Per questo insiste sulla necessità recuperare subito una «visione strategica» del suo futuro e di uno sviluppo possibile. Senza confondere questa missione della classe dirigente regionale con la semplice «gestione dell’emergenza», o il rituale dell’ennesimo tavolo nei palazzi di via Verrastro.

Presidente, una recente rilevazione del bollettino Excelsior di Anpal e Camera di Commercio ha evidenziato tra gli effetti della crisi sanitaria in corso che a ottobre solo 12 imprese lucane su 100 pensano di assumere, mentre di questi tempi, l’anno scorso, erano più di trenta. Il calo andrebbe a discapito maggiormente dei servizi (-20%) che dell’industria (-14%). Le sembrano dati coerenti con quelli di cui avete contezza in Confindustria?
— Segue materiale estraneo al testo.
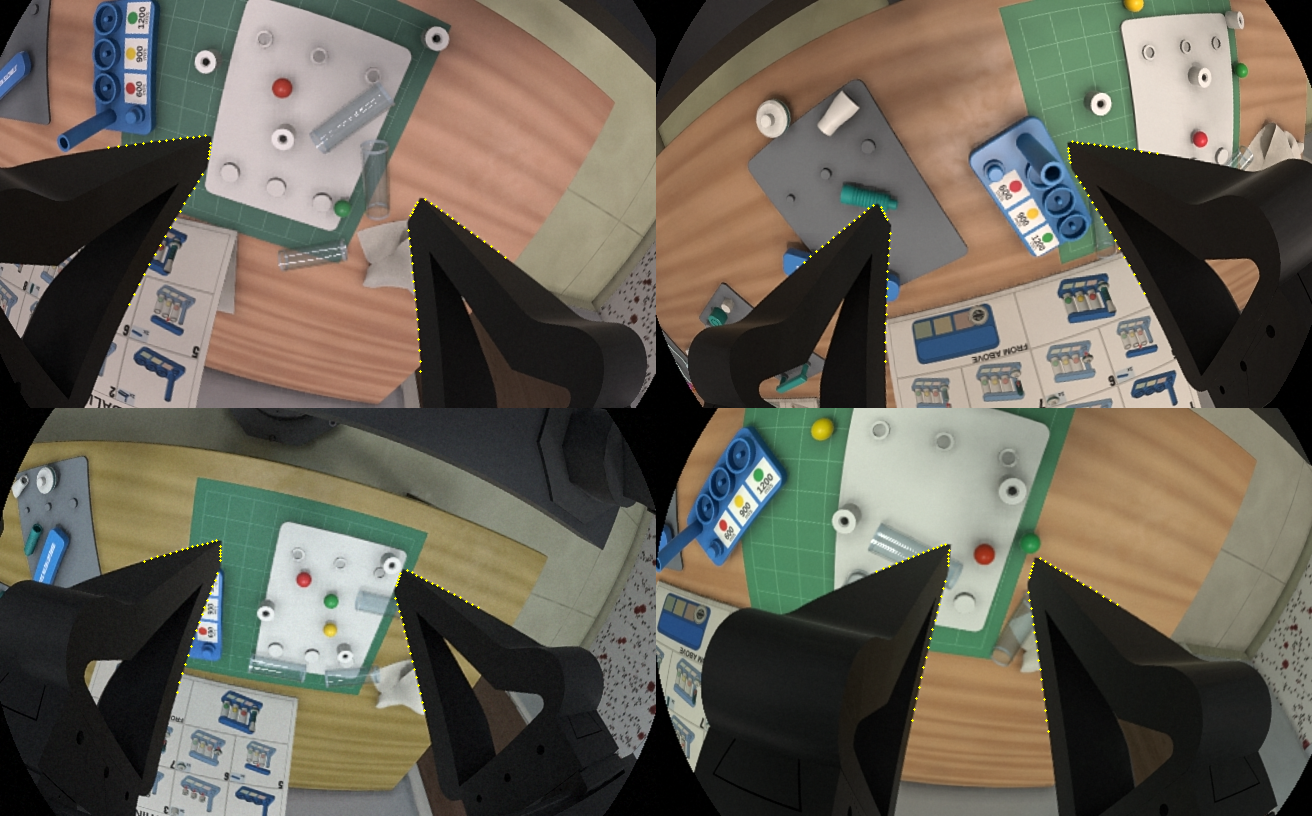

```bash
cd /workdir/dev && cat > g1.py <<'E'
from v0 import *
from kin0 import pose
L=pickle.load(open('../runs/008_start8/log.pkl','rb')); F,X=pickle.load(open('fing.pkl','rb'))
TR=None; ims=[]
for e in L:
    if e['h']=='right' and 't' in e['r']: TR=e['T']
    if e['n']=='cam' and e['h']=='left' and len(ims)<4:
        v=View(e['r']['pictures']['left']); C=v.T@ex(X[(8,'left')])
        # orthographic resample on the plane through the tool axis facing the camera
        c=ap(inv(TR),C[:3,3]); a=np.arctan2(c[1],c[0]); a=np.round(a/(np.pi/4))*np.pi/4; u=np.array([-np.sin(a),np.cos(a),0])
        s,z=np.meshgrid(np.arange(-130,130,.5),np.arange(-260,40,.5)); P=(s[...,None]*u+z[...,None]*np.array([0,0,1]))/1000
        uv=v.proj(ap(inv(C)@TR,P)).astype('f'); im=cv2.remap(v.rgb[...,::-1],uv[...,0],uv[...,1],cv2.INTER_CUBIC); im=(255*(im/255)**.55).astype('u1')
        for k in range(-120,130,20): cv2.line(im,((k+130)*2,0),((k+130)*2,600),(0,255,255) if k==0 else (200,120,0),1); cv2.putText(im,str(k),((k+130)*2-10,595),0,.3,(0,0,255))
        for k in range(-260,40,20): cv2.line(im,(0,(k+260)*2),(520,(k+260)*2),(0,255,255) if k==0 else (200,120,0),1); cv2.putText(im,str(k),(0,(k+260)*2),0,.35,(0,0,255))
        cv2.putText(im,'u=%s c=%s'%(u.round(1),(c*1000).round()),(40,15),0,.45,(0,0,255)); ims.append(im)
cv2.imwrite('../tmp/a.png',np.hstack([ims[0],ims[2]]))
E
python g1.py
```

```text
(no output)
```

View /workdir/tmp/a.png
«Si tratta di dati largamente attesi, in linea con la gravità della situazione di cui da tempo abbiamo sentore. Dall’inizio della pandemia è stato chiaro che la Basilicata sarebbe stata tra le regioni maggiormente colpite dalla crisi. Da subito abbiamo lanciato l’allarme per settori strategici per la nostra economia, quali automotive, turismo e industria estrattiva. Le recenti stime Svimez hanno confermato: la contrazione del Pil prevista per il 2020 è pari al 12,6%. I dati Excelsior sono solo una prima anticipazione della vera emergenza sociale che potrebbe profilarsi. Dopo la fase acuta dell’epidemia, le imprese hanno ricominciato a lavorare. Ci sono però settori che continuano a soffrire molto, non solo quello turistico alberghiero, e in generale quello dei servizi, ma anche il comparto energetico. La recrudescenza del virus e le nuove restrizioni determineranno presto un nuovo calo della produzione industriale nell’ultima parte dell’anno. A questo si unisce il forte clima di incertezza e sfiducia che torna a galoppare nelle famiglie e nelle imprese. La mancanza di idee chiare sul come gestire questa seconda ondata complica le cose».
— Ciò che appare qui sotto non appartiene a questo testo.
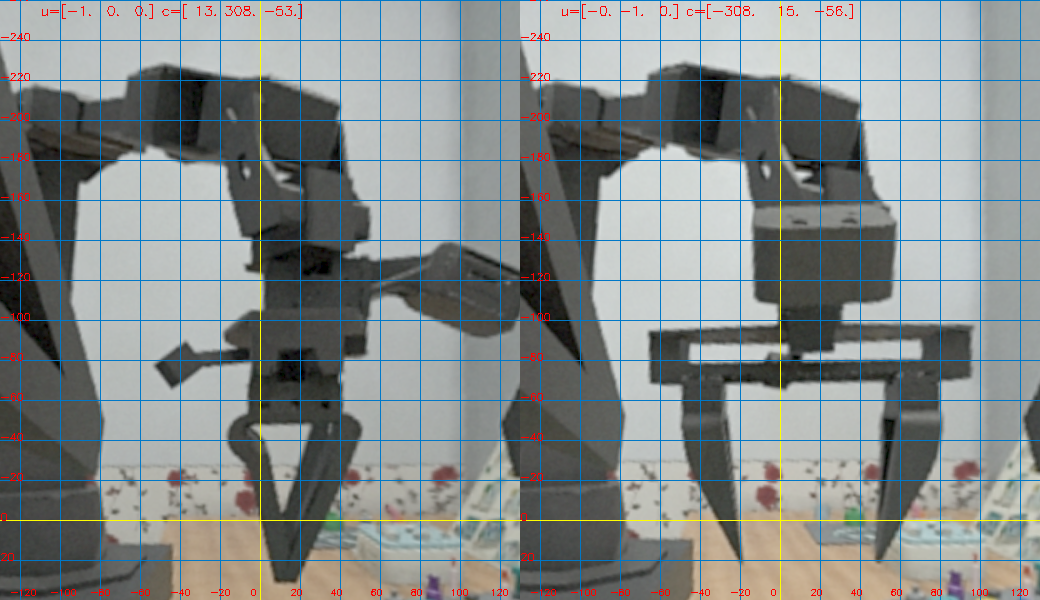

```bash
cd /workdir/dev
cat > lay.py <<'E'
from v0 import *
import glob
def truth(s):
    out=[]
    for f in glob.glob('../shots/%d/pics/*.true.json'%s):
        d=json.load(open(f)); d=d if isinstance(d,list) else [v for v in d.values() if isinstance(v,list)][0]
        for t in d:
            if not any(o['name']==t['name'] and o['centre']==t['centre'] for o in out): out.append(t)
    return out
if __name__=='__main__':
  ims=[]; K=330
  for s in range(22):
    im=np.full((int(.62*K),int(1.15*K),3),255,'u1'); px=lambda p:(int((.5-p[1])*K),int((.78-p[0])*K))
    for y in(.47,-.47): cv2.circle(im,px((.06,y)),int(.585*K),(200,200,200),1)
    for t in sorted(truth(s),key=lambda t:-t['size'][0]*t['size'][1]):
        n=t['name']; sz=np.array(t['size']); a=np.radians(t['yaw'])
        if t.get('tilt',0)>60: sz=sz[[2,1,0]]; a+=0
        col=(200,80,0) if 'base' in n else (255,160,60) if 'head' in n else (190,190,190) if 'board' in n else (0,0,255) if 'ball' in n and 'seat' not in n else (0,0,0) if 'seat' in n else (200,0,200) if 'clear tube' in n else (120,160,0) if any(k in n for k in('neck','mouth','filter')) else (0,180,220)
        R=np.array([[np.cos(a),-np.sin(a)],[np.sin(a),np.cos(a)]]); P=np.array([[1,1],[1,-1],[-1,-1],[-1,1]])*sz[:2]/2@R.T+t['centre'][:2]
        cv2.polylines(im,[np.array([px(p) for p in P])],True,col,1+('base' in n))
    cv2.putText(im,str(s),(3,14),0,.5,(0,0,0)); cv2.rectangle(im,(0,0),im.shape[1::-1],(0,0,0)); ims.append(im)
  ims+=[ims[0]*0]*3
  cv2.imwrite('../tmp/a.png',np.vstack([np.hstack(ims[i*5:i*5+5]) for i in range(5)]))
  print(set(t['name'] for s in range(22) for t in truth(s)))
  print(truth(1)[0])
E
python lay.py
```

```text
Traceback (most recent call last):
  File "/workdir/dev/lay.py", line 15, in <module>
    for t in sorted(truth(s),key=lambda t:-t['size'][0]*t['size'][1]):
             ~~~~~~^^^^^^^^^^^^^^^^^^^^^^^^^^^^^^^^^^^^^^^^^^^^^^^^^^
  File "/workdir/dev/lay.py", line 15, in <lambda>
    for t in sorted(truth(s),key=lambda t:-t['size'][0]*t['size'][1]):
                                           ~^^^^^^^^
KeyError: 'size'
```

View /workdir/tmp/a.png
Non è ancora chiaro quando, ma anche se dovesse esserci ancora una proroga della cassa integrazione in primavera al massimo dovrebbe venir meno il blocco dei licenziamenti. Cosa c’è da aspettarsi? Pensa che saranno molte le attività che chiuderanno anche in Basilicata?
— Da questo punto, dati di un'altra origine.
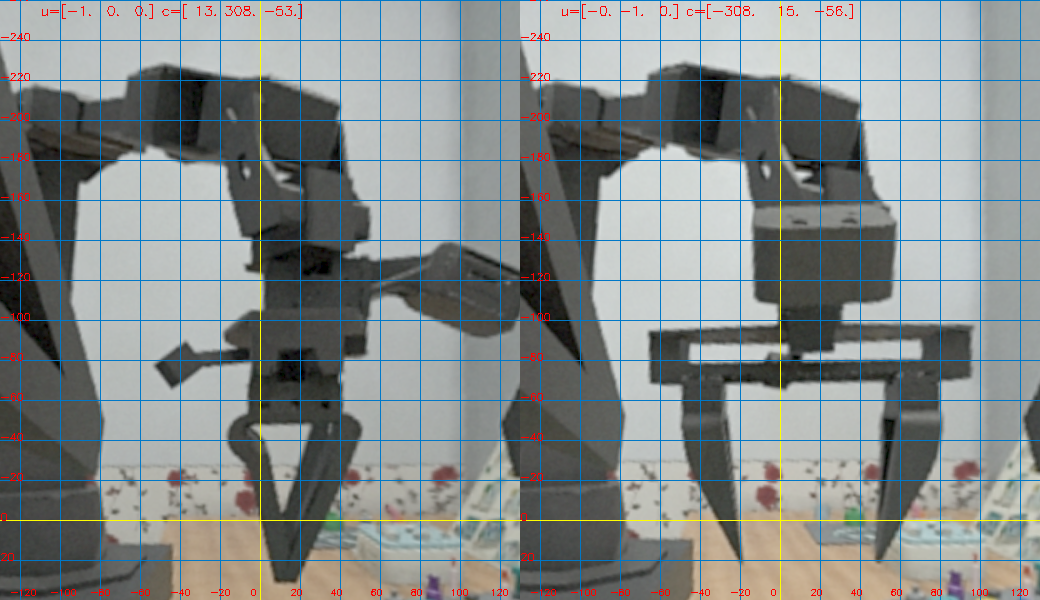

«Guardi, il blocco dei licenziamenti non può rappresentare la soluzione definitiva per la difesa del lavoro ed è facile comprenderne il perché: di fatto equivale ad aver congelato la situazione a un contesto produttivo pre-covid, di cui ora è rimasto ben poco. Il risveglio sarà molto duro. Il provvedimento, seppure utile nella fase dell’emergenza, ha però l’effetto di falsare completamente la realtà produttiva. L’unico vero rimedio è mettere concretamente in atto, a livello regionale e nazionale, una serie di iniziative che possano favorire la ripresa economica e lo sviluppo d’impresa».

Tra i settori più colpiti dalla crisi sanitaria viene indicato quello dell’auto, che a Melfi ha lo stabilimento più importante del gruppo Fca in Italia, che è poi la principale fabbrica lucana. Come evitare che vadano persi gli investimenti effettuati negli ultimi anni, anche da parte pubblica con un importante soccorso in termini di ammortizzatori sociali?

«Gli ammortizzatori sociali sono fondamentali per gestire questa complicata fase. Per l’automotive si stima a livello europeo una contrazione delle vendite pari al 25% per cento. Gli effetti della pandemia sono ancora più gravi in considerazione dei notevoli investimenti che le case automobilistiche stanno sostenendo in trasformazioni tecnologiche necessarie al raggiungimento dei target di sostenibilità. Gli incentivi messi in campo dal governo sono stati utilissimi per il rilancio della domanda in questi mesi. Ma la ripresa del settore va spinta soprattutto attraverso il sostegno pubblico alla domanda di mezzi ad alimentazione alternativa. Una sfida cruciale per lo stabilimento di Melfi, da cui Fca ha fatto partire la svolta green del gruppo con una produzione di auto ibrida che al momento rappresenta circa il 40 per cento di quella complessiva. E’ sulla traiettoria della transizione industriale green, pilastro portante del Rrecovery plan, che bisogna sostenere il comparto».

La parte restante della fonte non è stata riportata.